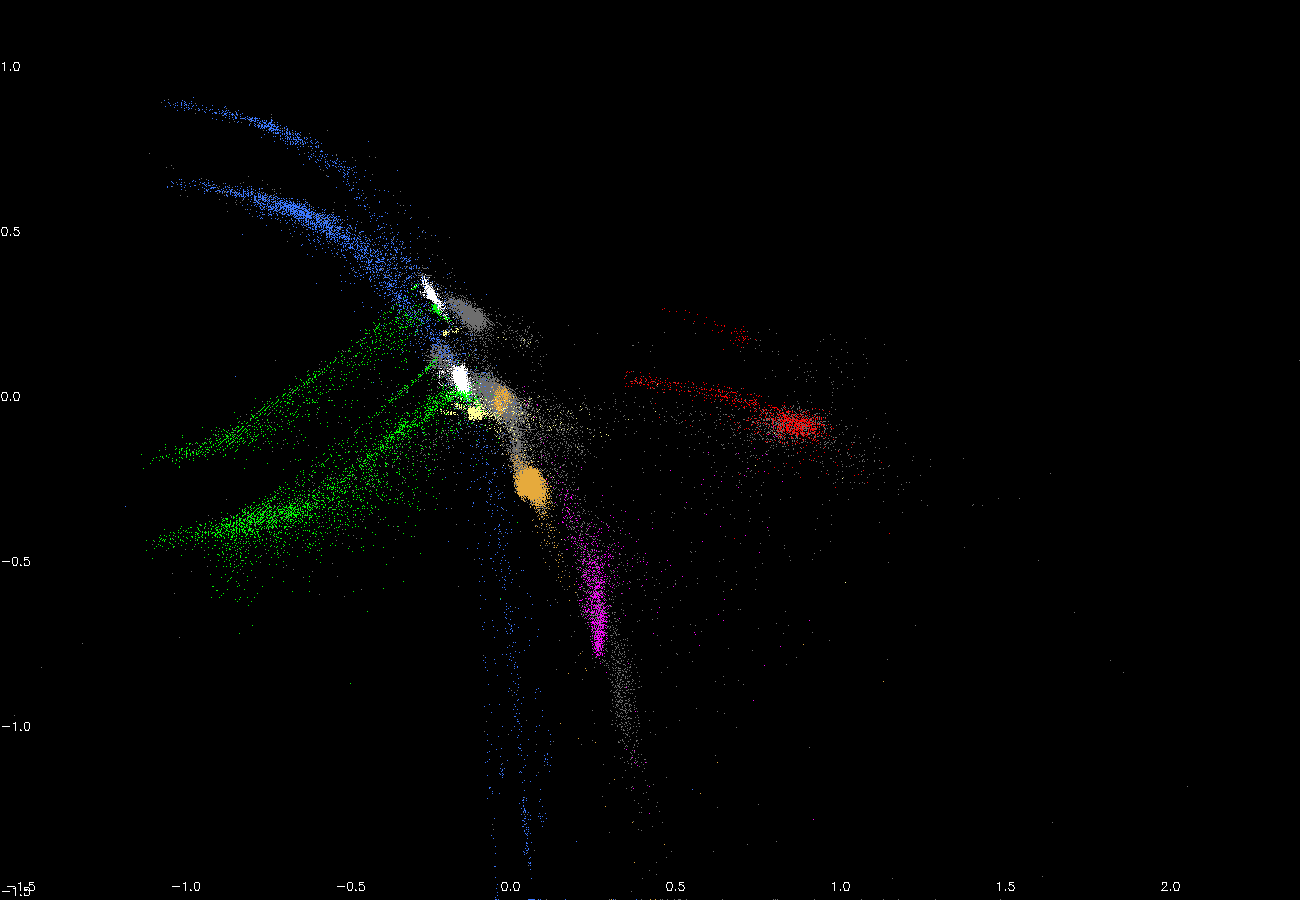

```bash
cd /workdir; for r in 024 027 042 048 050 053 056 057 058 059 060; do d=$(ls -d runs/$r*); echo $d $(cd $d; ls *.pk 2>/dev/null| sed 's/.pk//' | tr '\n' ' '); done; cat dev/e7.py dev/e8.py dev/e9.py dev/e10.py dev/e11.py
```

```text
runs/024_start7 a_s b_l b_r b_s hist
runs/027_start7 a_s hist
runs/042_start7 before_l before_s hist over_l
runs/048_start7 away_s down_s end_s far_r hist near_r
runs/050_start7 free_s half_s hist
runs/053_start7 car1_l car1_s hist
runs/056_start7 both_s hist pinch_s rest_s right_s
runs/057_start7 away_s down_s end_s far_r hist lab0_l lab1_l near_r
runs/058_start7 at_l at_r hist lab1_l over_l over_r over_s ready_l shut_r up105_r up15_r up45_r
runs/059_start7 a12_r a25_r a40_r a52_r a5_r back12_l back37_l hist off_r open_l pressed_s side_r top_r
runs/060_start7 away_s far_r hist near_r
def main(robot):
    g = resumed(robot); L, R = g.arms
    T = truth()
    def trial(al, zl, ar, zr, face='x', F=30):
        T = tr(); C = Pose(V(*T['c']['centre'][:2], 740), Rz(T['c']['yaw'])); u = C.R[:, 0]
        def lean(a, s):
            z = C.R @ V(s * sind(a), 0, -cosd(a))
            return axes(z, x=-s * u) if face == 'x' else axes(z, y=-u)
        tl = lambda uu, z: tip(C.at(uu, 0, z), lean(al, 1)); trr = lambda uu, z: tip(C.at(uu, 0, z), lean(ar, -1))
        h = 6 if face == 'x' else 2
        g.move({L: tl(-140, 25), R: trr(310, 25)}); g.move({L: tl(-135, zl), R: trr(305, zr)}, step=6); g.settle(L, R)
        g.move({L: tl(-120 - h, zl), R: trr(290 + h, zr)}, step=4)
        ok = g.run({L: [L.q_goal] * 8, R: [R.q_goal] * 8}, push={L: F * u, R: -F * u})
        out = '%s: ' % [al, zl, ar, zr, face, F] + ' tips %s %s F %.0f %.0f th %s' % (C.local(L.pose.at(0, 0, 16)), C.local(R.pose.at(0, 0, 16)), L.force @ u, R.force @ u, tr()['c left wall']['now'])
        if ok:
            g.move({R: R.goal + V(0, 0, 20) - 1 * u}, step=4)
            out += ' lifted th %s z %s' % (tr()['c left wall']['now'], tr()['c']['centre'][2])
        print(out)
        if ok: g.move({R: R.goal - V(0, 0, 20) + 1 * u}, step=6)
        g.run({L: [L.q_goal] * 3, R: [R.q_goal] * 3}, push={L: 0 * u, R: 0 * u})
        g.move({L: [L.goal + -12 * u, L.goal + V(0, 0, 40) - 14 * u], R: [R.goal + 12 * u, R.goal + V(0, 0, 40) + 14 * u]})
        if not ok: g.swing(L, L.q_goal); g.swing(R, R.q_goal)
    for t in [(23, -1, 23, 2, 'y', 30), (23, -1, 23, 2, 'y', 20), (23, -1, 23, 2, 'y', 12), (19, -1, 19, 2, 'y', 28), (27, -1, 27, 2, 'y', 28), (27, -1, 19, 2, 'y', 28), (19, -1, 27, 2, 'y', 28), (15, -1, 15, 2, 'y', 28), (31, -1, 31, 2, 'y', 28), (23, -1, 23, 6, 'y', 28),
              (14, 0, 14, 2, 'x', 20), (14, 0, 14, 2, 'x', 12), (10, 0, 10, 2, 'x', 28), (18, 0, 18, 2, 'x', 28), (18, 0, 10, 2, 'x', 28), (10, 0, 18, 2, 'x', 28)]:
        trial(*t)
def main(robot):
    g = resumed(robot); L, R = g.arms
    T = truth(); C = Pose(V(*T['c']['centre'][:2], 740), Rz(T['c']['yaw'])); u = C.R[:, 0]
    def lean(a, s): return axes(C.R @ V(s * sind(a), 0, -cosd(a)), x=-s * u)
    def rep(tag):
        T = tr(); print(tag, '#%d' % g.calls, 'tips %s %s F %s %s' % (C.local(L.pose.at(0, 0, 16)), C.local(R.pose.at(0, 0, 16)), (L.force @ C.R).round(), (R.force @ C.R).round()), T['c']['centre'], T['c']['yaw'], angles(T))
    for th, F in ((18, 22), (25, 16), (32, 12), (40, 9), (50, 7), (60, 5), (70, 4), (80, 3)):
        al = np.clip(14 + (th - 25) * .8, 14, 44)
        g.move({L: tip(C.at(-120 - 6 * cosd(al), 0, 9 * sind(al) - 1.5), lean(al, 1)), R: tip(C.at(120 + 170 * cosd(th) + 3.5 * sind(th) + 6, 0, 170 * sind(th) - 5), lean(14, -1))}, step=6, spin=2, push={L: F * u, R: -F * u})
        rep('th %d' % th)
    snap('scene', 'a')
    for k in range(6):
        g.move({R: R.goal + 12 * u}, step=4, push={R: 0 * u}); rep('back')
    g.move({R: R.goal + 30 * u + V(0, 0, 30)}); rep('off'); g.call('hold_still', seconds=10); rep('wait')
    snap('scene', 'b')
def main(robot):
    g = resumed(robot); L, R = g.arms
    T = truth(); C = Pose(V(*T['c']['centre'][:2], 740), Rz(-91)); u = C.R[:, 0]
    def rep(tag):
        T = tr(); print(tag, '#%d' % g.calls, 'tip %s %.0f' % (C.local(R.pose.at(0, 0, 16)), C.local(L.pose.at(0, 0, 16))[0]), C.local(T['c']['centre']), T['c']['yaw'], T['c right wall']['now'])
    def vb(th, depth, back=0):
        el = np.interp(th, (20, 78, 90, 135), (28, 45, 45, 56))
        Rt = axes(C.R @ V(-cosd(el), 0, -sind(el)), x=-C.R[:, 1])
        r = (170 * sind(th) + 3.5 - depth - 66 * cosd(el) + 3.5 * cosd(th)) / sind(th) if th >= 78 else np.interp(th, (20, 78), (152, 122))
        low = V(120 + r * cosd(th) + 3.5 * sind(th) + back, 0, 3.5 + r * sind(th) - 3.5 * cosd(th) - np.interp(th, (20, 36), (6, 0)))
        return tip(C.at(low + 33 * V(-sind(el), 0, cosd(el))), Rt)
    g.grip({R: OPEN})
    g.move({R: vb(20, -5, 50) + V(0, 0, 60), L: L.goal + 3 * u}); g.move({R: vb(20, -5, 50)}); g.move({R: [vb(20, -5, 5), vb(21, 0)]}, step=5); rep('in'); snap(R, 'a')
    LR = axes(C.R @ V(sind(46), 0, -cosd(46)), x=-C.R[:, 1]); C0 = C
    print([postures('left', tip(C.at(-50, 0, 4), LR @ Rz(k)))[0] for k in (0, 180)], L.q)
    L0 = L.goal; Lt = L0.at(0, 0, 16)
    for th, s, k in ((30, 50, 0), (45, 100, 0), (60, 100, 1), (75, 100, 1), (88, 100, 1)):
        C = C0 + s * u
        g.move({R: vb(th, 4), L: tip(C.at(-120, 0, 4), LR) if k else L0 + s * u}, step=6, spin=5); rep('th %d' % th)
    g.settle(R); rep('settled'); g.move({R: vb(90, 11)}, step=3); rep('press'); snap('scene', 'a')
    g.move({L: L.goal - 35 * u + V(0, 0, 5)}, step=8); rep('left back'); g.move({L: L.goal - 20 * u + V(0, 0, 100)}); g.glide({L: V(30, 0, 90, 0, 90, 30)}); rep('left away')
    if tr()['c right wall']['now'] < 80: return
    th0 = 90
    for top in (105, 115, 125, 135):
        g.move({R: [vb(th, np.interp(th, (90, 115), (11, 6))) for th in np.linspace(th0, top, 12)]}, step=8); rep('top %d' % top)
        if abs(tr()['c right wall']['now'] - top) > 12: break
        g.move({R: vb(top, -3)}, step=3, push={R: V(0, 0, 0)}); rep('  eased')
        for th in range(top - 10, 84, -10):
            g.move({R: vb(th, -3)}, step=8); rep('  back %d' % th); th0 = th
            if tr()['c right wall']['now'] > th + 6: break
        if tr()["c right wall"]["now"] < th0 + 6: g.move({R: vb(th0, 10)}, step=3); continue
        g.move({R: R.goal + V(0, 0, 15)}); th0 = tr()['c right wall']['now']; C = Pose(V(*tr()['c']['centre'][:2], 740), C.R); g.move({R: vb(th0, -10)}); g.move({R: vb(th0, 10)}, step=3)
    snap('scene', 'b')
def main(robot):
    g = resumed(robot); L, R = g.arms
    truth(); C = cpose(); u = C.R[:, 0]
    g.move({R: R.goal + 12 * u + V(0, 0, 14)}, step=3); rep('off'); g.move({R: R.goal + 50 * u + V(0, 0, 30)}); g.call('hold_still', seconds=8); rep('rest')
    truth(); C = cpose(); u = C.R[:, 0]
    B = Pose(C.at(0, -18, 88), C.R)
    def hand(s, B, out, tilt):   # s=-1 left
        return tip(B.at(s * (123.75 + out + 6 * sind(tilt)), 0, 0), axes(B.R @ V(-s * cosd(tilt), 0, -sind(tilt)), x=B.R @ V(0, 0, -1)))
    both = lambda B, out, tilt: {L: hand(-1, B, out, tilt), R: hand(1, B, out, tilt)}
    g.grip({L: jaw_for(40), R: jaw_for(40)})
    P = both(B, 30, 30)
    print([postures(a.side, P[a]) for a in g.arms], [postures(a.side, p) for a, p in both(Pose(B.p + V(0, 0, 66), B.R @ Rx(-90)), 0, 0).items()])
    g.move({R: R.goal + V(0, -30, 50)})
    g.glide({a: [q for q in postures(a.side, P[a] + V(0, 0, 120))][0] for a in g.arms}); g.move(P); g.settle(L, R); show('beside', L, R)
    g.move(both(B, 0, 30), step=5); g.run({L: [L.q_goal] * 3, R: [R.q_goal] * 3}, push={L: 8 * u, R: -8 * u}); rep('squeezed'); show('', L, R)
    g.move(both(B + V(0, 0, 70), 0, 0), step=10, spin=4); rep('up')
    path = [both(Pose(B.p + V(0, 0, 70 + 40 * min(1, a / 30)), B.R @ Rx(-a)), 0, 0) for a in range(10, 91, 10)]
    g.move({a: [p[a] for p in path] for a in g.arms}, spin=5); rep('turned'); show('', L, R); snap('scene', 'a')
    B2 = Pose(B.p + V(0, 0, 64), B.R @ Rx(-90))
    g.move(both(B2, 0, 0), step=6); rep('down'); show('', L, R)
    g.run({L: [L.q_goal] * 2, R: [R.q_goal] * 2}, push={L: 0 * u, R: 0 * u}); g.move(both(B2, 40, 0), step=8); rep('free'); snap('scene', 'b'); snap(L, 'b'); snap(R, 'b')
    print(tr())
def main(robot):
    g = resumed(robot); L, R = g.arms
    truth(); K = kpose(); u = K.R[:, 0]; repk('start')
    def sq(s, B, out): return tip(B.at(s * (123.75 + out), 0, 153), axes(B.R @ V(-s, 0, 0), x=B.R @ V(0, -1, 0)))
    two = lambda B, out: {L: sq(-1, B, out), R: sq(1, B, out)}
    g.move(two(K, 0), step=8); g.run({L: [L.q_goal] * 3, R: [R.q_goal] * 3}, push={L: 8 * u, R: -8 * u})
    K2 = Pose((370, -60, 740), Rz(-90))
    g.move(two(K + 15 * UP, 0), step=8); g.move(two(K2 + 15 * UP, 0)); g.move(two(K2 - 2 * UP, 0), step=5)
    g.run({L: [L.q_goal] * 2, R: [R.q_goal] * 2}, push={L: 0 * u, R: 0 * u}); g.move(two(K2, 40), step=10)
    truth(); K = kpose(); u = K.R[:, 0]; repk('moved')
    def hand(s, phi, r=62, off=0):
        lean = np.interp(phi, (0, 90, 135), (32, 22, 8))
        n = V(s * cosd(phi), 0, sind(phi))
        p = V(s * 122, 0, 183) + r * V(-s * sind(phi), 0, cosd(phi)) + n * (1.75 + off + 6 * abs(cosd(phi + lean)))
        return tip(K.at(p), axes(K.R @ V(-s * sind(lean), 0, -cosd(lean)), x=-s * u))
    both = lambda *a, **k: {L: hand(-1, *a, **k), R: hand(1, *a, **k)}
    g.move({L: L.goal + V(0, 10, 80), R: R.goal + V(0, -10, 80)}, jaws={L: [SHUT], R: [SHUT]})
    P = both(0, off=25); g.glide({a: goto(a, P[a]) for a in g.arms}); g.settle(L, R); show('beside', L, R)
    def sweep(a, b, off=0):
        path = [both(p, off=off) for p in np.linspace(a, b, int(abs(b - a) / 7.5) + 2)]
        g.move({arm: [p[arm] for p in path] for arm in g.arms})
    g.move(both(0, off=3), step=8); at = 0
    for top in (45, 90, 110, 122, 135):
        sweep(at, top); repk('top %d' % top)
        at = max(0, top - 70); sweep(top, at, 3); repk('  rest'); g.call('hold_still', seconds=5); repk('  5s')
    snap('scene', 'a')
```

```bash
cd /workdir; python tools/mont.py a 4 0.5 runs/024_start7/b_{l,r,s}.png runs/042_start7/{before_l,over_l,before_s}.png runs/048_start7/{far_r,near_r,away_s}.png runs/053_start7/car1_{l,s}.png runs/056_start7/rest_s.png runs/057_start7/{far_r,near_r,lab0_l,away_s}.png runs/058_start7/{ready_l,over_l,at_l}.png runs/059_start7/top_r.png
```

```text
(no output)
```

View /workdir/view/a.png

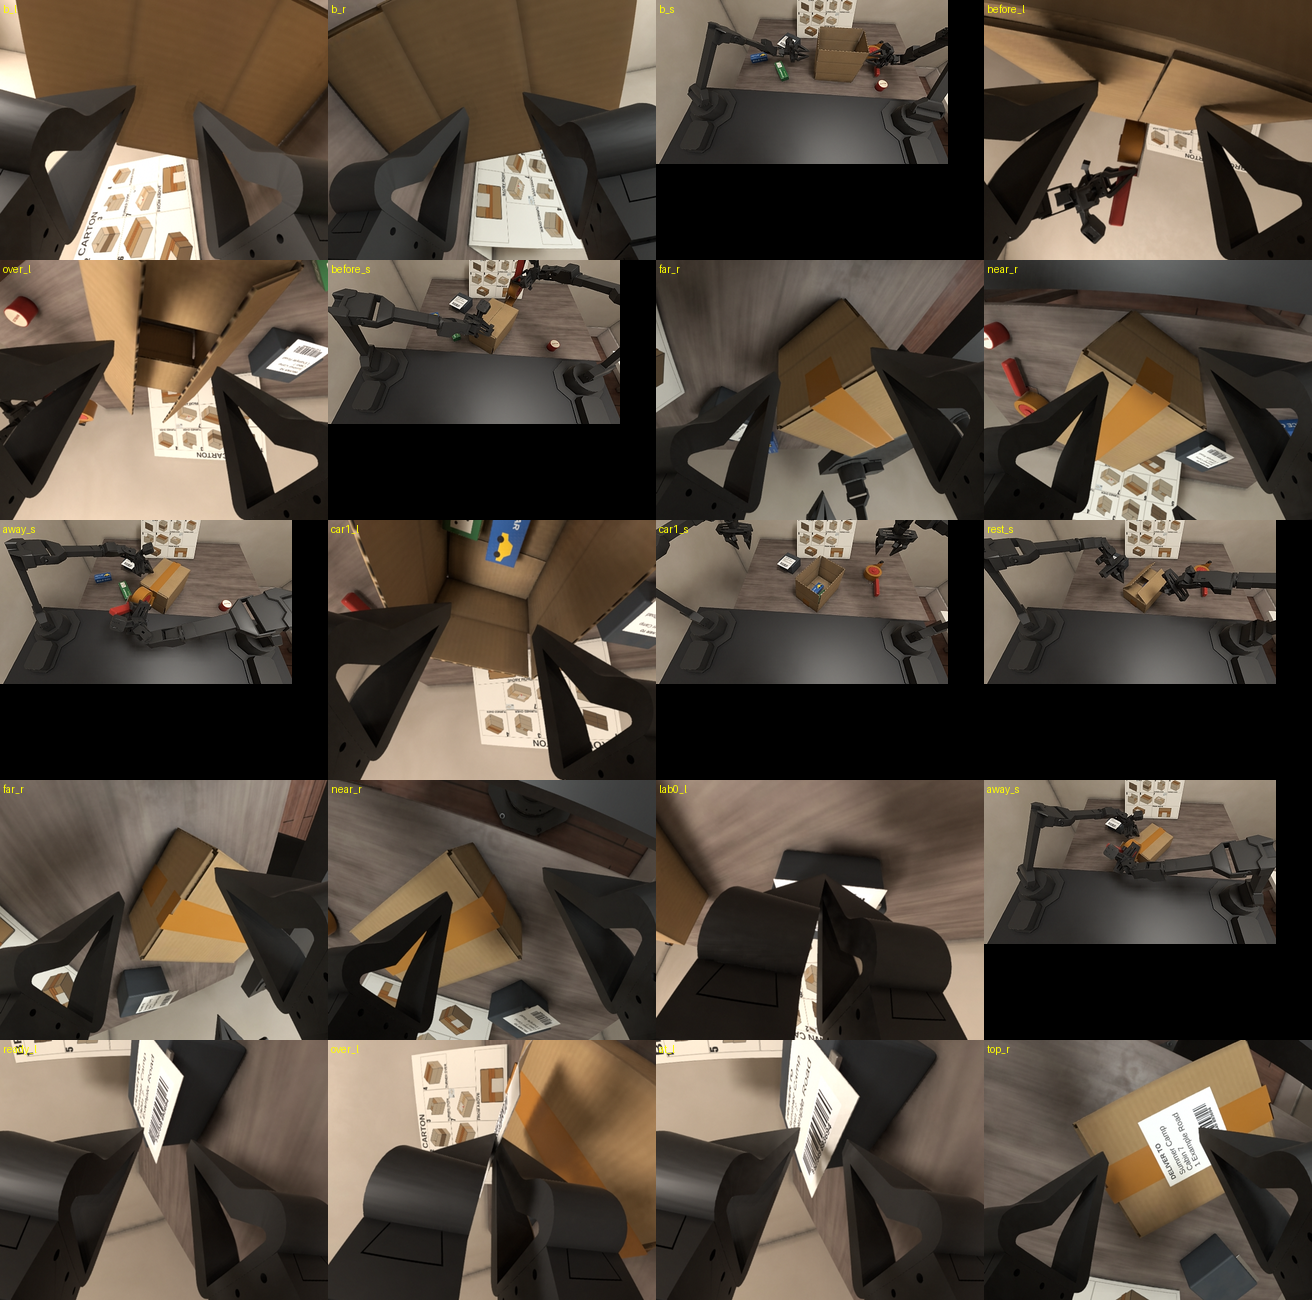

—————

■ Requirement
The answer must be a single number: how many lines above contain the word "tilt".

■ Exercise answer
3